L’ingresso in TV Everywhere di HBO, Starz e Cinemax segna un passaggio fondamentale: sono i primi canali premium nel bouquet. Tutti gli altri, a partire da TBS e TNT del gruppo Time Warner che è co-sponsor principale del progetto, sono canali via cavo basic. Non entrano con l’intera library, ma è lo stesso un radicale punto di svolta. Da seguire anche l’evoluzione delle politiche di partnership CBS, per ora associatasi solo a livello di “test”. Sebbene sia già stato argomento di recente analisi, ha senso cogliere l’occasione per riepilogare le caratteristiche salienti di TV Everywhere, e la sua forza eversiva dei modelli di business vetero-televisivi.

 

1.    TV Everywhere è una piattaforma che mette a disposizione on-demand e via Internet un’enorme quantità di contenuti agli abbonati Comcast di TV via cavo (immaginate Sky, ma via cavo; non è una differenza da poco, cavo batte satellite e digitale terrestre in interattività 100 a 0). In realtà il nome ufficiale di TV Everywhere è “OnDemand Online”, ma TV Everywhere è di sicuro più evocativo e per questo Time Warner lo preferisce nei suoi comunicati stampa.

2.    Per accedere al servizio bisogna collegarsi su Comcast.net oppure su Fancast.com e autenticarsi, c’è un software apposito.

3.    Per autenticarsi servono dati che vengono inviati solo agli abbonati della OldTV. In soldoni, pago la OldTV, mi becco in aggiunta la NewTV, sono contento di potermi guardare tutto o quasi in qualsiasi momento e da qualsiasi device, e non emigro con i miei soldi altrove. Non è previsto accesso gratis come avviene per Hulu.

4.    L’obiettivo è appunto fermare l’emorragia di contenuti della major verso i videoportali gratuiti, che monetizzano con la pubblicità. Se gli studios non mettono online e soprattutto free i loro pezzi pregiati, e al contrario li dirottano su TV Everywhere, gli spettatori continueranno a pagare il loro vecchio abbonamento al cavo, raddoppiato però in valore, allo stesso costo di un anno fa. È un piano logico.

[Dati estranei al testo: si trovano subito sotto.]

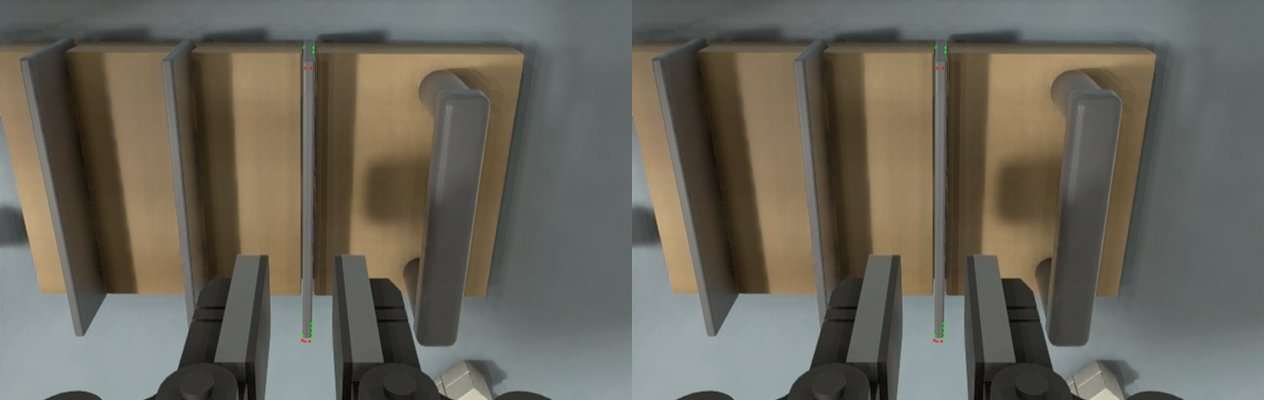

5.    Dal punto di vista assai singolare di CBS, quindi emittente in chiaro senza proventi da canale pay, la mossa punta a farsi pagare da Comcast per la licenza esclusiva di trasmissione in streaming. E magari già che ci sono anche piazzare spot agli inserzionisti a tariffe comparabili a quelle classiche on-air. È una strategia spericolata, antitetica rispetto a quella di Fox, NBC e ABC per Hulu. Qui non si parla di un canale pay che vuole tenersi i suoi abbonati, ma di un canale free che impone autenticazioni e riscossioni a chi preferisce guardarlo su dispositivi dotati di indirizzo IP. Se mi chiedete di scommettere, punterei su Hulu. Ma poiché CBS è in prova con TV Everywhere, c’è tempo per cambiare idea.

 

§§§ Vivessi negli States, avrei enormi difficoltà a resistere alla tentazione dei televisori con accesso web e decoding chip integrato. O meglio, da cinefilo accanito, non resisterei, punto. Samsung – che è secondo sul mercato USA degli LCD con il 20% delle vendite nel primo trimestre 2009 (in testa Vizio, spinto dai prezzi bassi, con il 21.6%, e a seguire Sony con 16%, LG con il 10,7% e Sharp con il 9,4%) – dall’autunno doterà tutti i suoi apparecchi di accesso al catalogo Blockbuster OnDemand. Significa: pay per streaming, un tot per ogni pellicola, dei film Blockbuster. Seduti comodamente in poltrona. Bye bye monitor del pc. Non è previsto un abbonamento flat. Chi preferisce pagare una quota mensile e guardarsi tutti i lungometraggi che il tempo libero consente può però ripiegare sul servizio di streaming Netflix. Anche questo inserito “OEM” di default nei nuovi televisori Samsung, Vizio e… beh, più o meno in tutti i nuovi televisori di fascia alta web-enabled in vendita da quest’estate in America. È l’alba della NewTV. C’è da chiedersi perché gli operatori di pay TV negli USA sono nel panico e cambiano dal giorno alla notte qualsiasi posizione precedente anti-Internet? Sembrano prospettarsi tempi felici per i consumatori di media in talune parti del pianeta Terra…

 

§§§ Il portale pionere del lifecasting ha aggiornato e semplificato la sua interfaccia grafica e di navigazione. L’obiettivo di Justin.tv, ovviamente, è attrarre al credo del “broadcasta te stesso” le schiere dei navigatori non-iniziati e non-smanettoni. Al punto da eliminare il requisito dell’iscrizione e del log in per webcastare la propria vita. Ora basta dare start alla webcam e utilizzare i tool di Justin.tv, “con un solo click” come reclamizza il sito. Un colpo al cerchio e uno alla botte: ci sono novità anche per i veterani di Justin, tra cui funzionalità di DVR (si può mettere in pausa lo streaming e il sistema provvede a salvare il flusso video, conservandolo per successive visioni entro 7 giorni), instant messaging e una roba very figa per i Twitteromani. Si tratta di Camtweet, un’applicazione che consente di streammare live video mentre si è collegati a Twitter. Tra parentesi, voci di corridoio danno gli utenti italiani di Twitter sopra la soglia del mezzo milione, quintuplicati in appena un semestre. Difficile ipotizzare per la piattaforma di microblogging parabole di crescita italiana paragonabili a quelle di Facebook nel 2008, soprattutto in mancanza di offerte commerciali allettanti per sfruttare Twitter da cellulare. Ma è innegabile che Twitter sia qui per restare, non fosse altro per la sua efficacia nella Real Time Search, un potenziale cavallo di Troia nell’impenetrabile impero di Google sulla ricerca via web.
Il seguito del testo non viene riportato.